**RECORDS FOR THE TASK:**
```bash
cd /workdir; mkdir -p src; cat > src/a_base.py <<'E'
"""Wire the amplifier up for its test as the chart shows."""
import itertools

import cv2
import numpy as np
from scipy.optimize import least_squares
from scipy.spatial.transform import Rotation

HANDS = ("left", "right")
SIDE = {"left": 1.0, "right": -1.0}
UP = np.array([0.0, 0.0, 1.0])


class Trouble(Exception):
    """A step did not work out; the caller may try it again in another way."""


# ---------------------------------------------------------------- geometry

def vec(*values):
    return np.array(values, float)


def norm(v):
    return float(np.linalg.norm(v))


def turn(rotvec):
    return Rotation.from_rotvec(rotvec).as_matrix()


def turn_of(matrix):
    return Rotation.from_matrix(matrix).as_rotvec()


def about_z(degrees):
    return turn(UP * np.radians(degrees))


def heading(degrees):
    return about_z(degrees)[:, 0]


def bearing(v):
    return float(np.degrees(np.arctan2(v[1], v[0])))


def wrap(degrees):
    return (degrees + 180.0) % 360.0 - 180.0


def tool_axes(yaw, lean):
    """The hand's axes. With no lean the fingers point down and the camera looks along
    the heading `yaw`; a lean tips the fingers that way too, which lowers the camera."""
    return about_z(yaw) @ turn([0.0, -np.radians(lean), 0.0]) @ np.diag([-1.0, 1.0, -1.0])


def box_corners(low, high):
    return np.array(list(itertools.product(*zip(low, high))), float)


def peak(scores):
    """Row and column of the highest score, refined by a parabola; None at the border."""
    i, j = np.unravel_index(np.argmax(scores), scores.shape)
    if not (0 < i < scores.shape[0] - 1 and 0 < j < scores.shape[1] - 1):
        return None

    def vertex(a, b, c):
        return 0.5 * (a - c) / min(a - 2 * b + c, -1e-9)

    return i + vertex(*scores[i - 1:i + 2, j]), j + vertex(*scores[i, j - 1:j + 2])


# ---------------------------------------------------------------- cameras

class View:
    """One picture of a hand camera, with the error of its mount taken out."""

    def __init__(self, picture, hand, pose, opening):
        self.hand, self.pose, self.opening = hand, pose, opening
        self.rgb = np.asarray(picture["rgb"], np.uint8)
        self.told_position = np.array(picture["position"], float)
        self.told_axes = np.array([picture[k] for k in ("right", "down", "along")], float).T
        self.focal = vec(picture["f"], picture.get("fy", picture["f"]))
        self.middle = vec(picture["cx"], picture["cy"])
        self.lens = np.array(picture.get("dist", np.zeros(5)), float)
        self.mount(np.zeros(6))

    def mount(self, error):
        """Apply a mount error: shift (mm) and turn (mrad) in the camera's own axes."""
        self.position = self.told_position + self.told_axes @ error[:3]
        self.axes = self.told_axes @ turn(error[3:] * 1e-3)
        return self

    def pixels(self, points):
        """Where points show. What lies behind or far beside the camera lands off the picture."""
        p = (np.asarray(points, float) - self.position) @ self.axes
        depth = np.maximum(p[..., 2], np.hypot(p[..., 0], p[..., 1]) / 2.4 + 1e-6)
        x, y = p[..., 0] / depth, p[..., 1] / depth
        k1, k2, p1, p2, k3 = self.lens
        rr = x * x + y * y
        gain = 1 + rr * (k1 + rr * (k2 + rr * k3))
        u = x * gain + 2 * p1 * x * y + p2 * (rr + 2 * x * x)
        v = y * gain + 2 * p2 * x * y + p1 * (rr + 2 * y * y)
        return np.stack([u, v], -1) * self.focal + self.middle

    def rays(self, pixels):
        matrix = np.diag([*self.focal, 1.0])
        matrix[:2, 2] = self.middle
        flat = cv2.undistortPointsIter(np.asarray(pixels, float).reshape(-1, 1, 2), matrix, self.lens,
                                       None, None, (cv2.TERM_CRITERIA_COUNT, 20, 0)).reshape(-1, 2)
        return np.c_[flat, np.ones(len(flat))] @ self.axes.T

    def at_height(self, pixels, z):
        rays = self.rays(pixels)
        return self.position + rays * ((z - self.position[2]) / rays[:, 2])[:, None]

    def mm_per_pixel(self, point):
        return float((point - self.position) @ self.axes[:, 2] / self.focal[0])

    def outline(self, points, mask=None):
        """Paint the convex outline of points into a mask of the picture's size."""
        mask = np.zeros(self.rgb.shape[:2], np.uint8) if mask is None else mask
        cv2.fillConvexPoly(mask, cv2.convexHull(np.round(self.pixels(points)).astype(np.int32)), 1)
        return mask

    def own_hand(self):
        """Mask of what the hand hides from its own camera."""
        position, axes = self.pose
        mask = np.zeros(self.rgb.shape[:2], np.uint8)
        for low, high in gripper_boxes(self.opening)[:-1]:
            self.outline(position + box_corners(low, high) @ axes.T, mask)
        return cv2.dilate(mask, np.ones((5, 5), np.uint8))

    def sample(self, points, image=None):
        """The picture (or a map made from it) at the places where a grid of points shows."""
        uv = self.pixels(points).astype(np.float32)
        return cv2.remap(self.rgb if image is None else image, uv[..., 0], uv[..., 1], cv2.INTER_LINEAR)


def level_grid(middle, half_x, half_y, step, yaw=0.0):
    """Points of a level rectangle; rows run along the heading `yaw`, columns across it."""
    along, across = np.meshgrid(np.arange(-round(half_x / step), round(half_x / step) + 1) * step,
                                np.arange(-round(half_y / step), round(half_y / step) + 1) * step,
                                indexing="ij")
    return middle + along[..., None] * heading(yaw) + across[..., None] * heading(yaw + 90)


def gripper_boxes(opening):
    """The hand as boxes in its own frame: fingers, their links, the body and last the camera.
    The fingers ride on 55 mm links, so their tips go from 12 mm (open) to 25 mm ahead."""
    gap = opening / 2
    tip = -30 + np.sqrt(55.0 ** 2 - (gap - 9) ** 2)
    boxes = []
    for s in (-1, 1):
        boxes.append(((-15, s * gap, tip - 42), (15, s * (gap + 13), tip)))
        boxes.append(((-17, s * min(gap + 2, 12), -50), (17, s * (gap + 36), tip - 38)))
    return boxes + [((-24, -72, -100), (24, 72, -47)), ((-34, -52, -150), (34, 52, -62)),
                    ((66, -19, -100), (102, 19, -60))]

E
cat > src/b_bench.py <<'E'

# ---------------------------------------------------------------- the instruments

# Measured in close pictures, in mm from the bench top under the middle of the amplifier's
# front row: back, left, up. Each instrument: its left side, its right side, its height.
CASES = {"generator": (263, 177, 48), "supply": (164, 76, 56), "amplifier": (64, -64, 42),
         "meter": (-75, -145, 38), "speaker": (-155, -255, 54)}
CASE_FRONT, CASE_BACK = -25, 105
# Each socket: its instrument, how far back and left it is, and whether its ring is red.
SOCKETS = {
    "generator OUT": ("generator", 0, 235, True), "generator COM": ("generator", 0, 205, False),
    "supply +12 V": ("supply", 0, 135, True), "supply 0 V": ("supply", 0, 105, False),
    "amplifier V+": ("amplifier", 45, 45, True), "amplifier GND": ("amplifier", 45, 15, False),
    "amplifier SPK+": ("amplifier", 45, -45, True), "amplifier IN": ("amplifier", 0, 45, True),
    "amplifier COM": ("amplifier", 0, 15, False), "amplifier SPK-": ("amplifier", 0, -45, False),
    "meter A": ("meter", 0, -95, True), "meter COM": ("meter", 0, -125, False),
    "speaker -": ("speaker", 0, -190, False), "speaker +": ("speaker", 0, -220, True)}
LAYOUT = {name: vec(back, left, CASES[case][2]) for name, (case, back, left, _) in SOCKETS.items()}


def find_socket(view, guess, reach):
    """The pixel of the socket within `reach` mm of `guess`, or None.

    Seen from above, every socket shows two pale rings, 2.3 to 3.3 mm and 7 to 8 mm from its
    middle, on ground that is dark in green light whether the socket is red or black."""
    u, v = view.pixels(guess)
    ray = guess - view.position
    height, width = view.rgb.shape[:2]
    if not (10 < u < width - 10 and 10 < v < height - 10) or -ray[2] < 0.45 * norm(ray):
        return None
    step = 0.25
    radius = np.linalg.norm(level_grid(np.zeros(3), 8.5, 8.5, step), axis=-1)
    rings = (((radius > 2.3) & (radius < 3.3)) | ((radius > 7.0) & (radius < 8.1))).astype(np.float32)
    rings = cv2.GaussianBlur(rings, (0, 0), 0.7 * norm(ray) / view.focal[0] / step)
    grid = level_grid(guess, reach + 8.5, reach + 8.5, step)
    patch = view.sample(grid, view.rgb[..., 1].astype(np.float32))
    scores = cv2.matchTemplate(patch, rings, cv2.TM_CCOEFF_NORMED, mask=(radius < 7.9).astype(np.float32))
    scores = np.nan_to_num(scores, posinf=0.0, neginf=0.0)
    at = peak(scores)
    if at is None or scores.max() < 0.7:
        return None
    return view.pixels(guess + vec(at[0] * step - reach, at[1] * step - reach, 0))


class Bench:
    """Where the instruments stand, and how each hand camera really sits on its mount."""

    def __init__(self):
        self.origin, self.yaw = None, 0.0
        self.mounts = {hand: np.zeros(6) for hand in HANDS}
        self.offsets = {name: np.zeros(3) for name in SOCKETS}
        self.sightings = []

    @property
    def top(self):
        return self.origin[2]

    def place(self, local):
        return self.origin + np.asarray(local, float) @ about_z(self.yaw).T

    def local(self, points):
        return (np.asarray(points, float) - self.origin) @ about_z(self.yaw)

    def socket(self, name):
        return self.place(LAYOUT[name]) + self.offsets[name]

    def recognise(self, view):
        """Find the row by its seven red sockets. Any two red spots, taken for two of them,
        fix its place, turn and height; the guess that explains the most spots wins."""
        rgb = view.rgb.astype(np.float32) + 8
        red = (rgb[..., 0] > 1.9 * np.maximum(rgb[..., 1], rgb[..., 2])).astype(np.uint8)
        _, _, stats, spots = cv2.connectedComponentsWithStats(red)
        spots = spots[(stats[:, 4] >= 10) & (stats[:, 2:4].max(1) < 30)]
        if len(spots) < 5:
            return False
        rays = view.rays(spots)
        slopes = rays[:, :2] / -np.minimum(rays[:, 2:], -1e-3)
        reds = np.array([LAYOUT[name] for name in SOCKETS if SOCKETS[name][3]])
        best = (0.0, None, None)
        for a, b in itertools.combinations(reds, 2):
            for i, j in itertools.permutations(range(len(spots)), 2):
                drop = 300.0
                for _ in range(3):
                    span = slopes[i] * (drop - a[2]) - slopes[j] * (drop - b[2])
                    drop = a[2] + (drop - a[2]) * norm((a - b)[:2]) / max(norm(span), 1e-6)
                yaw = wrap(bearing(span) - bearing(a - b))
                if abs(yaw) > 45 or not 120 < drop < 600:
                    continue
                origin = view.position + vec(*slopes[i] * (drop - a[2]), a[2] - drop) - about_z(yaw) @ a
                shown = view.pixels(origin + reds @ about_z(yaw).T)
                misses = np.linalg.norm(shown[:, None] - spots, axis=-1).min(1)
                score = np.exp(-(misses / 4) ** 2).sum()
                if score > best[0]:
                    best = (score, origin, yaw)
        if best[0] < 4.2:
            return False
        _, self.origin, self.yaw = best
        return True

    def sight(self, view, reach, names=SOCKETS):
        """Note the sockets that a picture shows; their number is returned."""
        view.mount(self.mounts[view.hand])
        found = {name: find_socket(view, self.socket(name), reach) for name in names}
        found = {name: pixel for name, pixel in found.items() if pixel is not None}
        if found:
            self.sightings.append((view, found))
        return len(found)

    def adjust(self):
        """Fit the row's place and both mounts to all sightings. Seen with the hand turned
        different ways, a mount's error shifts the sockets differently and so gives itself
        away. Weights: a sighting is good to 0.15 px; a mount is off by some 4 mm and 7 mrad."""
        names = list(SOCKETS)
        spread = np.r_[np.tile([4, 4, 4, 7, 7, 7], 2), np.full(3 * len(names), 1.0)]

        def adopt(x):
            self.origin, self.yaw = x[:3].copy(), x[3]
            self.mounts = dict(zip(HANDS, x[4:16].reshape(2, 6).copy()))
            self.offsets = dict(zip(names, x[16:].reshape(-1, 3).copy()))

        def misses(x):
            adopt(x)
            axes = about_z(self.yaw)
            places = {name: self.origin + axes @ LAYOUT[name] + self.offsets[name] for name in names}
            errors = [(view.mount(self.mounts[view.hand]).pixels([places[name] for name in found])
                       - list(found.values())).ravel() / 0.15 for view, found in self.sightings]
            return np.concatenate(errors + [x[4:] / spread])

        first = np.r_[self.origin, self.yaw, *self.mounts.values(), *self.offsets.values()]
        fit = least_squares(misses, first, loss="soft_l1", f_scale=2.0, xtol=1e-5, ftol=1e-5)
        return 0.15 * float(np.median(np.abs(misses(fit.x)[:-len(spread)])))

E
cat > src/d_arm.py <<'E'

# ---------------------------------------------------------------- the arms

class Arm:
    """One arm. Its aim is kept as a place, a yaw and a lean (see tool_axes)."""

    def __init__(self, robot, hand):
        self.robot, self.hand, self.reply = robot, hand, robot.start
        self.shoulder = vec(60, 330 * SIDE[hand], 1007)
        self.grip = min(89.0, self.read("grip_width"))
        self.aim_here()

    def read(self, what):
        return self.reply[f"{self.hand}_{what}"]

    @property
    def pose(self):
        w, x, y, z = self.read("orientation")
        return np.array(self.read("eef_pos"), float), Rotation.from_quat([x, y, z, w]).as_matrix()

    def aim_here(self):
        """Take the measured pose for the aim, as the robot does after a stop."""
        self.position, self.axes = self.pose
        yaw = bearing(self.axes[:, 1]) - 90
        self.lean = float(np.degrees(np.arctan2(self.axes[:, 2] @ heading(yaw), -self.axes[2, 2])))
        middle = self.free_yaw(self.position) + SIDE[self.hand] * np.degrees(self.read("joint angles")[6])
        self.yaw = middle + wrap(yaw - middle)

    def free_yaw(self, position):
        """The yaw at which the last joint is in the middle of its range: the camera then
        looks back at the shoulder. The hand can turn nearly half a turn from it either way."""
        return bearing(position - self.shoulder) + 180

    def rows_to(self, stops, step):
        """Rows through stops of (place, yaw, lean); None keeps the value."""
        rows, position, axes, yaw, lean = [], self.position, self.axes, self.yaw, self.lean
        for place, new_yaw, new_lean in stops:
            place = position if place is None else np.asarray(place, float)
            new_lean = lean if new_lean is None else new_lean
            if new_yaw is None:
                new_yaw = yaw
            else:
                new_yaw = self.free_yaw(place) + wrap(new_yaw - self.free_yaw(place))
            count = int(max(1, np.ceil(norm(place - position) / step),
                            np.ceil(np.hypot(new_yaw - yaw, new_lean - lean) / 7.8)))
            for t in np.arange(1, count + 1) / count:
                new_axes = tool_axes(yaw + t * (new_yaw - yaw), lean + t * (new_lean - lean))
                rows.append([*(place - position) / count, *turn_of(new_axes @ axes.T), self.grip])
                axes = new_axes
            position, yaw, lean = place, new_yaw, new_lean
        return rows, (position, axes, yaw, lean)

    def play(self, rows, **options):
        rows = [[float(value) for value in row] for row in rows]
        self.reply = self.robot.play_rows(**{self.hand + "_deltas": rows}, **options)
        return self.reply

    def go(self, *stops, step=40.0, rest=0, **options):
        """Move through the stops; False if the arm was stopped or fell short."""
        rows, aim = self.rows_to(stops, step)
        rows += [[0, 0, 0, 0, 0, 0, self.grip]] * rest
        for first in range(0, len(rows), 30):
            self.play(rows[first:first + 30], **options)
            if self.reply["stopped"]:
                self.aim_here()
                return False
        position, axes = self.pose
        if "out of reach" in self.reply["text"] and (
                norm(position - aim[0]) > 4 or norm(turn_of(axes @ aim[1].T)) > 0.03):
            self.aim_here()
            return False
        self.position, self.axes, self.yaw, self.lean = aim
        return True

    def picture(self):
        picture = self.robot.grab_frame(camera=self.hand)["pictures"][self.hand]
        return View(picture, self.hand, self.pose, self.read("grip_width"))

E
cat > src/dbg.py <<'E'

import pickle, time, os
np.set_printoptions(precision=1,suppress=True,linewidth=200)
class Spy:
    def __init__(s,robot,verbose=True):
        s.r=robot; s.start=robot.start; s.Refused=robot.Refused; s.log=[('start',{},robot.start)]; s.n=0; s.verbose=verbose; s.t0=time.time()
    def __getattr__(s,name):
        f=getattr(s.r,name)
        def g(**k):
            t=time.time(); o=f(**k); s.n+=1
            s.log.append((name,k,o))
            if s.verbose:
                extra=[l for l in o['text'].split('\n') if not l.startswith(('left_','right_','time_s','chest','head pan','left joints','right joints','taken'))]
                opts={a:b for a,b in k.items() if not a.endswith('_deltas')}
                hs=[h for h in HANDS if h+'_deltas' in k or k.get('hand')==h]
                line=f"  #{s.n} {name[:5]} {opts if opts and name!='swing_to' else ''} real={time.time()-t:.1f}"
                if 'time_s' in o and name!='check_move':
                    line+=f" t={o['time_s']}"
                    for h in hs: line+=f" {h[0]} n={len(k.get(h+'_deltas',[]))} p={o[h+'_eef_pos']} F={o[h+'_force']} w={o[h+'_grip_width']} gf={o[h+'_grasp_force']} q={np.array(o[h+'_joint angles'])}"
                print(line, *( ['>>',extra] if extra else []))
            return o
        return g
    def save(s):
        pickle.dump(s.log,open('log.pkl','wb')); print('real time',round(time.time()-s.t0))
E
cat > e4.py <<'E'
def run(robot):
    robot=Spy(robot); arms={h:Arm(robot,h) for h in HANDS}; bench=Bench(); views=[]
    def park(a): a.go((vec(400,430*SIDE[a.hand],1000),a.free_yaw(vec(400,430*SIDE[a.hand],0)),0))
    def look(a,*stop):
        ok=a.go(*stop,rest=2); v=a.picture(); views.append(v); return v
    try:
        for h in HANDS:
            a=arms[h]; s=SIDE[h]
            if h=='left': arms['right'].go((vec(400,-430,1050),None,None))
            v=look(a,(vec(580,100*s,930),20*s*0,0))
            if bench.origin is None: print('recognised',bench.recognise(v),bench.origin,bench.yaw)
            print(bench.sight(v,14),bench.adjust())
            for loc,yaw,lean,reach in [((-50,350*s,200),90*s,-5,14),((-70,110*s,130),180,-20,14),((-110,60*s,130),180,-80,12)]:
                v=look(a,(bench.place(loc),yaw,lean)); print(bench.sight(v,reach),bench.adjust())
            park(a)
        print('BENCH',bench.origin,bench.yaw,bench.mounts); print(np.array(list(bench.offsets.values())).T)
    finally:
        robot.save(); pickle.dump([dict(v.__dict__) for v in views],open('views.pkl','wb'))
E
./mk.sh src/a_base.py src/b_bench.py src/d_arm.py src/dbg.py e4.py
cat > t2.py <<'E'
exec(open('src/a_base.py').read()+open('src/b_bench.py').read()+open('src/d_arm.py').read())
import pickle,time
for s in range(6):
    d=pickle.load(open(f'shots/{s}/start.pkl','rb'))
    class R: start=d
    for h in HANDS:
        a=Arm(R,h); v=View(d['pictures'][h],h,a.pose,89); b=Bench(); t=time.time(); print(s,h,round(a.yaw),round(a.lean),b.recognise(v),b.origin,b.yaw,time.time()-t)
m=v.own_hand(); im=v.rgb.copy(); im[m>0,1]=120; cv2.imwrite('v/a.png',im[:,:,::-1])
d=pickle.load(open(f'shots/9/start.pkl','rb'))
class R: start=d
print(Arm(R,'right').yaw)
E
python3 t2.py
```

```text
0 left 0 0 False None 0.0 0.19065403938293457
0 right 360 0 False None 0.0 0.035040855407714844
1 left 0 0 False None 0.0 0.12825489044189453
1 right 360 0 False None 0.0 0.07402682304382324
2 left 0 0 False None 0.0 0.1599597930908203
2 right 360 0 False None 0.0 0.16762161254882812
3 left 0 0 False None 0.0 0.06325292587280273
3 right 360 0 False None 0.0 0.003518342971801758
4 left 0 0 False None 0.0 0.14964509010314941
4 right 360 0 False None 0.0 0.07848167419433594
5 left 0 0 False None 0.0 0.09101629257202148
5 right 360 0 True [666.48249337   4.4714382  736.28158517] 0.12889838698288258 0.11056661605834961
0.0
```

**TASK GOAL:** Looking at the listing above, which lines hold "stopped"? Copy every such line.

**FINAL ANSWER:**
        """Move through the stops; False if the arm was stopped or fell short."""
            if self.reply["stopped"]:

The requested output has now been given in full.